Windows NT was the real deal, though, shedding off its real mode roots with essentially a reimplementation. It only became part of the "mainstream" Windows versions with Windows XP (Windows 2000 was based on NT already, but still marketed alongside the "legacy" Windows 95/98/ME).


I have a VERY vague memory that you could copy win32s from 3.1 into 3.0 to help running 32bit apps there. There might have been some fiddling with some sys.ini involved. But I might just be dreaming awake or something...


I can imagine that you're right! Would not be too surprising if Win32s was self-contained enough, and the differences between 3.0 and 3.1 small enough (although there were larger ones at least in some other aspects), that this could be done reasonably. (Though most apps were still likely to be 16 bit apps at that time, so not making any use of Win32s.)


The original 8086 processor could directly address up to 1 megabyte of memory. The PC memory map allocated 640 KB of that for RAM.

The first kind of further memory expansion was classic bank-switching. Within that 1 megabyte address space, you insert a window, say 32 kilobytes, which can be set to some 32 KB section of the extra memory. Same way more than 64 KB was added to systems like the Apple II, which could only address 64 KB. It's a pain to program for this kind of arrangement.

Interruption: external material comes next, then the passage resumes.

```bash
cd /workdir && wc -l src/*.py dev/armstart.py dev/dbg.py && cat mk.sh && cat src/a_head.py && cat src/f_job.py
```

Later, when running in protected mode, the Intel 286 would be able to directly address up to 16 megabytes of RAM, and the Intel 386 up to 4 gigabytes. Memory managers running in protected mode that could access this memory directly were created, which would handle memory for DOS applications.

Those two approaches for > 1 MB are XMS and EMS. Though I can't remember which is which!


There’s an excellent post on this at https://www.filfre.net/2017/04/the-640-k-barrier/


Brings back memories. I remember my parents being astonished when little me fixed our old IBM PC/XT, which was not booting from the hard disk using a low level format „hack“ I found in a copy of PC magazine [0]. The trick was to boot from floppy first and trigger a BIOS interrupt to do the low level format.

[0] https://youtu.be/PW787WRG8h4


Extended memory (XMS) is RAM that is addressed above the first megabyte of the address space.

Expanded memory (EMS) is bank switched RAM that stays inside the 640K barrier.


> that stays inside the 640K barrier

Yes, but to be super pedantic, it stayed within the 1MB barrier[1] that real mode could "officially" address. It was perfectly okay to have your EMS window above the A000h segment in memory, i.e. above 640k, if no device was using it.

[1] Plus some change known as the "high memory area" (HMA), an artifact of how linear addresses are calculated from segment and offset.